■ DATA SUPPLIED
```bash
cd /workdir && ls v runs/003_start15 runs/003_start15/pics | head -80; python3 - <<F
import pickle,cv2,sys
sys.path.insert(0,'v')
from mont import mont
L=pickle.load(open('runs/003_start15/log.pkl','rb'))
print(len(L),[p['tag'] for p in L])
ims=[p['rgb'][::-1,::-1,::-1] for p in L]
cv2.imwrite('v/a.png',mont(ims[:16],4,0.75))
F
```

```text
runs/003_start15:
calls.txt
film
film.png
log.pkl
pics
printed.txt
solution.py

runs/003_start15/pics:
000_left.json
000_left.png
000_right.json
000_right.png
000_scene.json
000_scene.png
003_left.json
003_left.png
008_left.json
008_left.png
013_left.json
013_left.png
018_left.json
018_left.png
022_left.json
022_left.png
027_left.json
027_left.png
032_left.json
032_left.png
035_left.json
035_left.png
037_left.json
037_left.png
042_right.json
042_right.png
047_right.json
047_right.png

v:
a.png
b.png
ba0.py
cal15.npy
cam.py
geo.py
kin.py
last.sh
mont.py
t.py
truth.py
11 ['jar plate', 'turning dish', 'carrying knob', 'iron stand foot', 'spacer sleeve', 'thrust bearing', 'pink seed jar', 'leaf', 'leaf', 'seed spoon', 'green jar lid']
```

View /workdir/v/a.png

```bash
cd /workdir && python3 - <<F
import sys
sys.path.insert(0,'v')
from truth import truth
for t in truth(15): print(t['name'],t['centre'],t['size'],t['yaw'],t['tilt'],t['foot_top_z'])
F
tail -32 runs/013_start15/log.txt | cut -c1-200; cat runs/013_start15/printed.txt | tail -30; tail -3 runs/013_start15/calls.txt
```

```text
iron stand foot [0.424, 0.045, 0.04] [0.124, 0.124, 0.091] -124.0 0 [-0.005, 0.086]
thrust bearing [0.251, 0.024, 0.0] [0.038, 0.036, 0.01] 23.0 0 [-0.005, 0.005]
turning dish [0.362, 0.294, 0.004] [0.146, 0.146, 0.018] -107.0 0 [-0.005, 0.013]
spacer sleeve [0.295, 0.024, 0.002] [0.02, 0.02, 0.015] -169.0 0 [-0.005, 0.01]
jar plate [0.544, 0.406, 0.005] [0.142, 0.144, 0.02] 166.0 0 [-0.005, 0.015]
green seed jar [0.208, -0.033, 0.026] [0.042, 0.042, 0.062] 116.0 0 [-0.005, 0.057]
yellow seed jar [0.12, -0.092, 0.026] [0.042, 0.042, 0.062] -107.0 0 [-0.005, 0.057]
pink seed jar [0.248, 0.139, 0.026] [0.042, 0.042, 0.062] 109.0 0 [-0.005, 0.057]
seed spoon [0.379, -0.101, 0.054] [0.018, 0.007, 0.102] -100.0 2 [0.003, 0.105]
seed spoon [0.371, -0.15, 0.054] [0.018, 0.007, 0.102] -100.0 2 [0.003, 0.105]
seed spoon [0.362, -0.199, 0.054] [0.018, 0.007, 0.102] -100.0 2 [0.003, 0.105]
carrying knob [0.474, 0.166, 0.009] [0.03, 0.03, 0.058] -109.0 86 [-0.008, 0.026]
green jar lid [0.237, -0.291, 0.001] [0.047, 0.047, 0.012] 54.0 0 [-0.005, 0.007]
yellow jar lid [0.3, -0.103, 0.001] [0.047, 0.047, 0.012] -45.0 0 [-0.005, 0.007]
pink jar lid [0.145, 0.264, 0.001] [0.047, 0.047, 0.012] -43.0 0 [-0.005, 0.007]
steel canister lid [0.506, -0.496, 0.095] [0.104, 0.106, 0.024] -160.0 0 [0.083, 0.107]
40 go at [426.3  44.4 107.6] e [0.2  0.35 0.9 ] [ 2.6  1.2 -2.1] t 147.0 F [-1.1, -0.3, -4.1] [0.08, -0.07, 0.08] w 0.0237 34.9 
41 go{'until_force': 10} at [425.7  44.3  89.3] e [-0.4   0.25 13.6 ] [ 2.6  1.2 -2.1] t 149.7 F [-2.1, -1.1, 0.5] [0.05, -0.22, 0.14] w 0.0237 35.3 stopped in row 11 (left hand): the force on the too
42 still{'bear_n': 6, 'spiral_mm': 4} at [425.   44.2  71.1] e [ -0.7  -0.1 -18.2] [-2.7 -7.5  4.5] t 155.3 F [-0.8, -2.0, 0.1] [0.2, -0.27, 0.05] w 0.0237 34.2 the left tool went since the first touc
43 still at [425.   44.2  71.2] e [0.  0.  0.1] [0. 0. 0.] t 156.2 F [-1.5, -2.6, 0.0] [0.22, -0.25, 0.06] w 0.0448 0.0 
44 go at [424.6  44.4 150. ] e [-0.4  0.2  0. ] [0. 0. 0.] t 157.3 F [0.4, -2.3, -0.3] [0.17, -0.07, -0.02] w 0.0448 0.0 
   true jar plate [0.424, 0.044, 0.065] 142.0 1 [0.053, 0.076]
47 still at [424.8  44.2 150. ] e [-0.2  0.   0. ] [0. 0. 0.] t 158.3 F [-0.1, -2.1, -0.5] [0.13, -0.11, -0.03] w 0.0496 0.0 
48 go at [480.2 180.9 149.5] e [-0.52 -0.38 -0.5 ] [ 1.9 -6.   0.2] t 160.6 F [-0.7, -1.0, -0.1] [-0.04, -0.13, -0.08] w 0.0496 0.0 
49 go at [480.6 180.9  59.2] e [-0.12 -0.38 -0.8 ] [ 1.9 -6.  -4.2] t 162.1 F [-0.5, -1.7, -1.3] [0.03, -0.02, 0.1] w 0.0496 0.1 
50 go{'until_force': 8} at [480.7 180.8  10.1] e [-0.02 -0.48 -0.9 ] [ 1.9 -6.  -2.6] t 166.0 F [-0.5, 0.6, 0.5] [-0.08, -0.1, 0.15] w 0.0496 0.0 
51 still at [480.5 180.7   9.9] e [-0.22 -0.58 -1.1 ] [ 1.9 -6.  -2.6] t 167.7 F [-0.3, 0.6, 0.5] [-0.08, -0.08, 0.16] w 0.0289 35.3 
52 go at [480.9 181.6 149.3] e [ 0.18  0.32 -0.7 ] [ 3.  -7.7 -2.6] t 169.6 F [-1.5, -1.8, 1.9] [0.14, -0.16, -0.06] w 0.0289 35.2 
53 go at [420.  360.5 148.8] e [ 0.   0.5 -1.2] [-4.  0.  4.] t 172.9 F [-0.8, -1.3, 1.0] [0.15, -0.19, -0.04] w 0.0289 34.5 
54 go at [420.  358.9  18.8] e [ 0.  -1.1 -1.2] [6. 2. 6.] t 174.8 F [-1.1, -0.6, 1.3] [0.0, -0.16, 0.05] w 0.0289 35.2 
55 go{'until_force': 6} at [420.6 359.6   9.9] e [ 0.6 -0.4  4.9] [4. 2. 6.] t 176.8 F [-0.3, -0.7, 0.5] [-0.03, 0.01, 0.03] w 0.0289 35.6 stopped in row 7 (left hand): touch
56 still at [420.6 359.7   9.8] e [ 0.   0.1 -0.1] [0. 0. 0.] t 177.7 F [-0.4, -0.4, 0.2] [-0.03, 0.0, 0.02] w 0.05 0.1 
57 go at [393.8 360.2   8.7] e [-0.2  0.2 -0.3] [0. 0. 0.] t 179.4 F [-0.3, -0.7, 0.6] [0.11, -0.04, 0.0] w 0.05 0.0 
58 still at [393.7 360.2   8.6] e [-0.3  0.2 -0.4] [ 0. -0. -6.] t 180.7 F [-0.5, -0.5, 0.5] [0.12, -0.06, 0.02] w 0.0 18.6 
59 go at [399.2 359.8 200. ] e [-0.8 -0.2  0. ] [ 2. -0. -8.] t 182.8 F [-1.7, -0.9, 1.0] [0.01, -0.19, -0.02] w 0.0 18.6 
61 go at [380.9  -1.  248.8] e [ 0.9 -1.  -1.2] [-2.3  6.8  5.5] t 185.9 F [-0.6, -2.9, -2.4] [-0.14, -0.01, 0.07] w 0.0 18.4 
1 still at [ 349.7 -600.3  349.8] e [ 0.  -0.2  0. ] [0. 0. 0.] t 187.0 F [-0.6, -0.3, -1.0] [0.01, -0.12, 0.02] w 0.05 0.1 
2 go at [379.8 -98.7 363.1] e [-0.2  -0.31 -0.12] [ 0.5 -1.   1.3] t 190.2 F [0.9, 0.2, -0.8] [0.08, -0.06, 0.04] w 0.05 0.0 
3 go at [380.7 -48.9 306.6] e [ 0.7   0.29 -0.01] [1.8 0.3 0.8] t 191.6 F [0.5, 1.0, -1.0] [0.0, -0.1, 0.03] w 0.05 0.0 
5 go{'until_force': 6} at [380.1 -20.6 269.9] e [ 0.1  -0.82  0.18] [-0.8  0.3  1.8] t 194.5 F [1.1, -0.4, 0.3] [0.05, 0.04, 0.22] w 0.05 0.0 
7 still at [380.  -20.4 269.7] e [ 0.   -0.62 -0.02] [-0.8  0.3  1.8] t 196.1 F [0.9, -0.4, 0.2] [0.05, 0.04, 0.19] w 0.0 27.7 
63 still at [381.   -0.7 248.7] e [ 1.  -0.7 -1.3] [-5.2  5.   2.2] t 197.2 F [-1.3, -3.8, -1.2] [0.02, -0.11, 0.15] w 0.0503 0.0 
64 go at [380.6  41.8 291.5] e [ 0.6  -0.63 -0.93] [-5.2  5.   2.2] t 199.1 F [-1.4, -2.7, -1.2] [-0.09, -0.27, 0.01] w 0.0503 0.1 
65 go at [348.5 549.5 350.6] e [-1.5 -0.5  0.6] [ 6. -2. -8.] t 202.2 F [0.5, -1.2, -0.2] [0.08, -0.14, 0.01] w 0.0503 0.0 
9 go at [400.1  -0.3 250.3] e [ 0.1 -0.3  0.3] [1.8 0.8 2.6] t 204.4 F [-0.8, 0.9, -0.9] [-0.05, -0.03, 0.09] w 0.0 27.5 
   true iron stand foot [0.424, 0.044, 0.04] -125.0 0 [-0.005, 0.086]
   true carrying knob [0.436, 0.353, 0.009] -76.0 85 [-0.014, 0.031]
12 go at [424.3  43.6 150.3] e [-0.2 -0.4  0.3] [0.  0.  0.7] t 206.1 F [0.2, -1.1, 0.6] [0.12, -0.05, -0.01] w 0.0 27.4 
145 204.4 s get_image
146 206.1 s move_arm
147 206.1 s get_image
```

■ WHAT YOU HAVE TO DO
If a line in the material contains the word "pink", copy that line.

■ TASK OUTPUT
11 ['jar plate', 'turning dish', 'carrying knob', 'iron stand foot', 'spacer sleeve', 'thrust bearing', 'pink seed jar', 'leaf', 'leaf', 'seed spoon', 'green jar lid']
pink seed jar [0.248, 0.139, 0.026] [0.042, 0.042, 0.062] 109.0 0 [-0.005, 0.057]
pink jar lid [0.145, 0.264, 0.001] [0.047, 0.047, 0.012] -43.0 0 [-0.005, 0.007]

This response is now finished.